In exploring shapes, patterns, and periods for this gown, I’ve run into a sort of conundrum as to what exactly I want in terms of waist. The robe I love love love is the open robe from Janet Arnold, which is a 1790s style, that lovely transitioning period between Georgian and Regency. Making this robe, however, would require that the waist of the gown underneath be an empire waist, in essence a Regency gown, which I am not all that fond of. The chances of me taking off the feather robe and wearing just the under-gown for dancing and temperature control are high, and I want to look and feel nice in whatever that gown ends up to be. Originally, I wanted to make a chemise dress, with the waist at the natural waist, like Kendra’s, Jenny’s, and Sarah’s. However, it might look a little odd to cross 18th c. decades, and have a waistline and sash sticking out from under the robe.
Enter dress research!

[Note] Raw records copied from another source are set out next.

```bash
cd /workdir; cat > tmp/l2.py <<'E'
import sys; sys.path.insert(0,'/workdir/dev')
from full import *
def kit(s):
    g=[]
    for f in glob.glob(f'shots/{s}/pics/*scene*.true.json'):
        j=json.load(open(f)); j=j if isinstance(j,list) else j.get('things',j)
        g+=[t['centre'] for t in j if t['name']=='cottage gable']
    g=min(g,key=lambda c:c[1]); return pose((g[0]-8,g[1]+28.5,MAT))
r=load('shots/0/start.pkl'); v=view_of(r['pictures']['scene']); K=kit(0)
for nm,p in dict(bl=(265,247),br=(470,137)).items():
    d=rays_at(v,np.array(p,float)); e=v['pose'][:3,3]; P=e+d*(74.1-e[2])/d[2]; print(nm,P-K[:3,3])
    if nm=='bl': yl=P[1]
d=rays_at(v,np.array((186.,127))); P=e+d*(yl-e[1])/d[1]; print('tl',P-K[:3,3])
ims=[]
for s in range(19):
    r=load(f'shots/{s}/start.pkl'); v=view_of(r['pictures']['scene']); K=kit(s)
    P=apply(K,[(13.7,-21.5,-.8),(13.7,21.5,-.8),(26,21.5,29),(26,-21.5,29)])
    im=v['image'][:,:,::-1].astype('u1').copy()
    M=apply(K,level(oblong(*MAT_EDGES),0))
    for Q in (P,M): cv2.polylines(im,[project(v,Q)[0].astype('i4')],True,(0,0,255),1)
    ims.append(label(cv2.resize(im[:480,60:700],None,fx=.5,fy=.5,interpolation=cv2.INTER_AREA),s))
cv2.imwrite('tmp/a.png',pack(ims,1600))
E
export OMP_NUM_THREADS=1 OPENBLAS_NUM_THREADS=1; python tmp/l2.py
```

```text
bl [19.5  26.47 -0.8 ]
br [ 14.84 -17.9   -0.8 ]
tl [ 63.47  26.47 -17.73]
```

As mentioned before, the 1790s were an interesting, confused time in terms of waistlines, cut of dress, bulk of dress, etc.. Moving from the intense gowns of the late 18th c. to the simple, sleek, and vastly different gowns of the early 1800s provided a strange amalgamation that I’m not totally sure I’m fond of. I DO get to have my robe and wear it too, though. And so I found these images:
This 1790s dress is a bit odd – it appears to be somewhere between the natural waist and the empire waist in the front, and then
curve up sharply to be above the natural waist in the back, with excessive pleating all around. I do not like this dress, but it perfectly illustrates this odd conglomoration of waistline common to this decade.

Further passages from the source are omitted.